Internet dominiert Buchmesse in Chicago
Diese Woche öffnet in Chicago die "BookExpo America" ihre Tore. Mehr als 2.000 Aussteller werden von Mittwoch bis Sonntag auf dieser größten Fachmesse des größten Buchmarktes der Welt ihr Angebot präsentieren.
In Anbetracht der durch die Digitalisierung und das Internet eingeleiteten Umwälzungen wird die Buchmesse den Verlagen heuer primär zur Standortbestimmung und Selbstfindung dienen.
Dazu wird es im "McCormick Place Convention Center" ein Rahmenprogramm mit Seminaren und Vorträgen geben.
BookExpo America, 31. Mai bis 4. Juni
Vor allem das Internet schafft völlig neue Rahmenbedingungen für
die Branche: Es ermöglicht neue Formen des Dialogs mit dem Publikum
und vereinfacht die Vergabe von Lizenzen und Übersetzungsrechten. Zu
den Ausstellern gehören heuer erstmals auch mehrere Dutzend
Internet- und Software-Unternehmen, darunter Adobe, Microsoft,
Amazon.com und Xerox. Bei den Seminaren werden unter anderem
erörtert: Books-on-Demand, die Digitalisierung im Druckprozess,
Digital Rights Management und der Vertrieb von E-Books. Mit
besonderem Interesse wird der Vortrag von Amazon-Gründer Jeff Bezos
erwartet, der für Donnerstag anberaumt ist.

Time Warner und Microsoft setzen auf E-Books
Die Buchmesse wird von der Entscheidung des Medienkonzerns Time Warner überschattet, der in der Vorwoche bekannt gegeben hat, eine eigenständige Verlagstochter für elektronische Publikationen namens "ipublish" zu gründen.
Wie ein traditionelles Verlagshaus kann ipublish.com die Rechte an einem Manuskript erwerben und Neuauflagen von Büchern online veröffentlichen.
Auch Microsoft ist eine strategische E-Book-Allianz mit dem Buchhändler Barnes & Noble und den Verlagen Random House und Simon & Schuster eingegangen. Dabei sollen Buchinhalte mit MS-Software für Handhelds aufbereitet werden.
Personal Digital Assistants {PDA] sind derzeit das bevorzugte Trägermedium für E-Books. Sieben Millionen Palm Pilots wurden bisher auf dem Weltmarkt verkauft. Hinzu kommen weitere sieben Millionen ältere Geräte von 3Com. Die dazugehörige Software zum Lesen von E-Books ist meist einfach und gratis übers Netz zu beziehen.

E-Books als Chance für kleinere Verlage
Der E-Book-Markt eröffnet auch Chancen für kleinere Verlage: Peanut Press etwa konnte durch geschickte Kooperation mit über zwei Dutzend Großverlagen eine marktbeherrschende Stellung erringen.
Der Verlag bietet derzeit 1.000 copyrightgeschützte und kostenpflichtige Titel für PDAs an und gibt an, gegenwärtig mit 25.000 Kunden zwischen 70 und 75 Prozent des einschlägigen Marktes zu kontrollieren.
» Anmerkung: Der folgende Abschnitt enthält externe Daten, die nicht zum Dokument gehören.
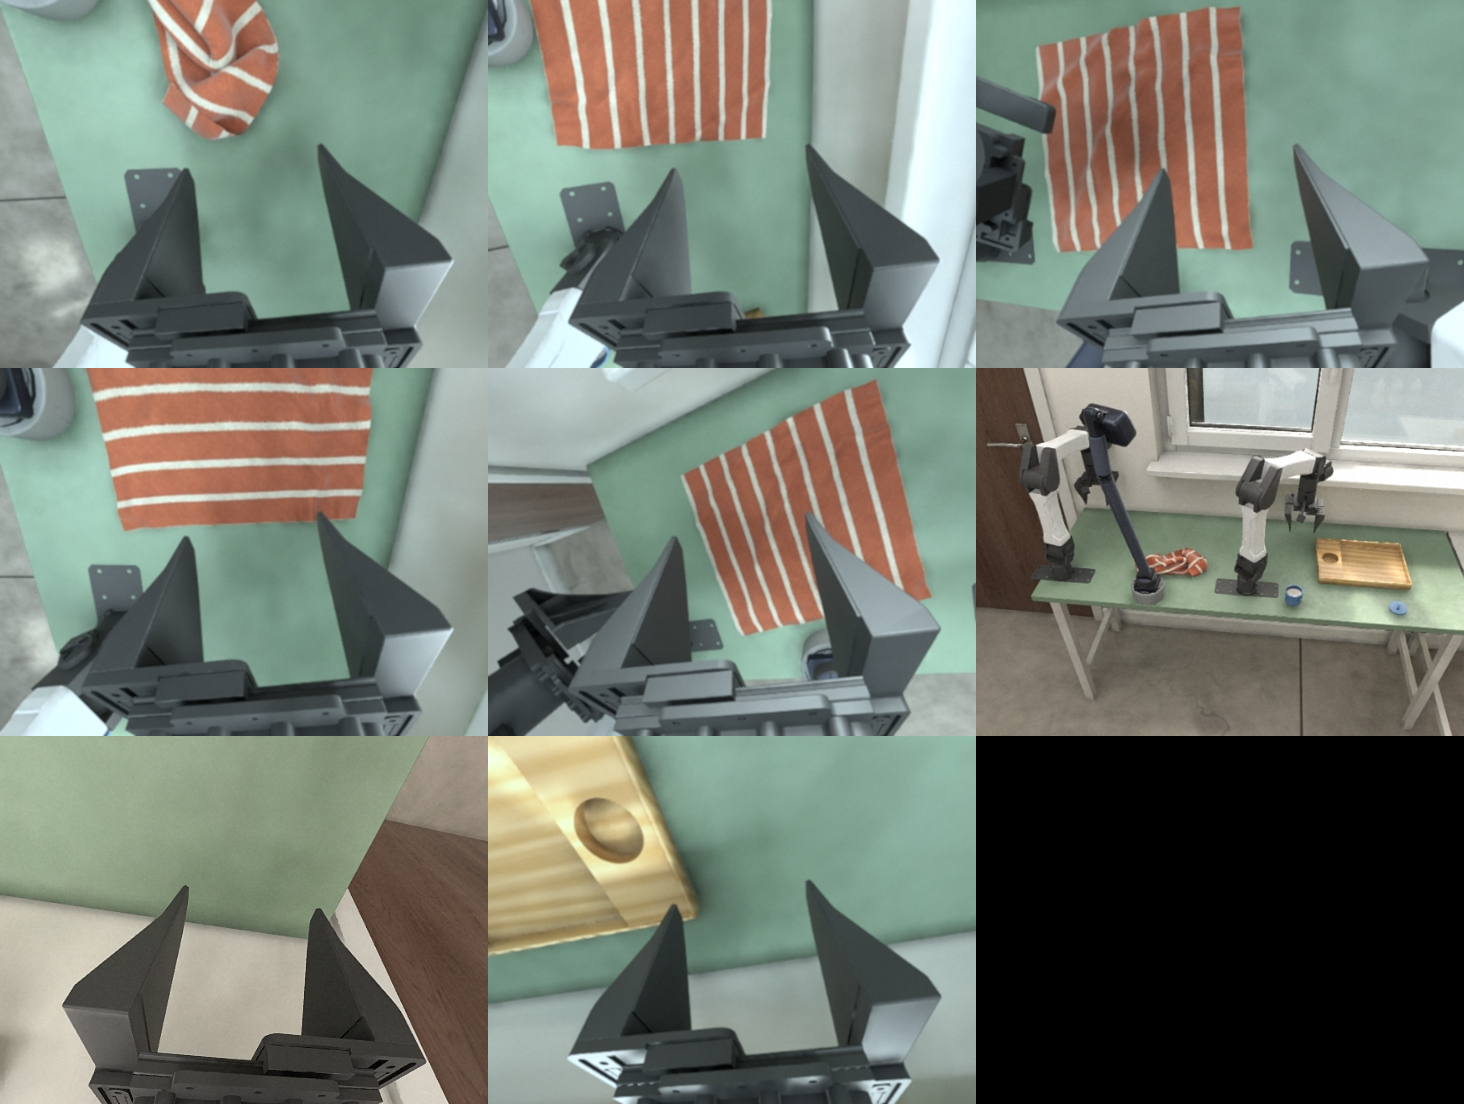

Neue und altbewährte Inhalte
Zu den kleineren Verlagen, die sich in Chicago vorstellen, gehört der Londoner Verlag "Online Originals", der nicht ausschließlich auf PDAs setzt. Der Verlag ist auf die Publikation von bisher unveröffentlichten Inhalten spezialisiert und konnte vor zwei Jahren einen Achtungserfolg erzielen, als eines seiner E-Books für den renommierten britischen "Booker Prize" nominiert wurde.
Eine ganz andere Veröffentlichungsstrategie verfolgt der amerikanische Kleinverlag "Memoware". Auf seiner Site finden sich ausnahmslos Titel, deren Copyright abgelaufen ist. 4.500 Titel sind dort frei downloadbar. Zwischen 300.000 und 400.000 besuchen die Site pro Monat. Insgesamt konnten bisher fünf Millionen Downloads verbucht werden.
Die beliebtesten Titel auf "Memoware": Sun Tzus "The Art of War" und das "Kamasutra".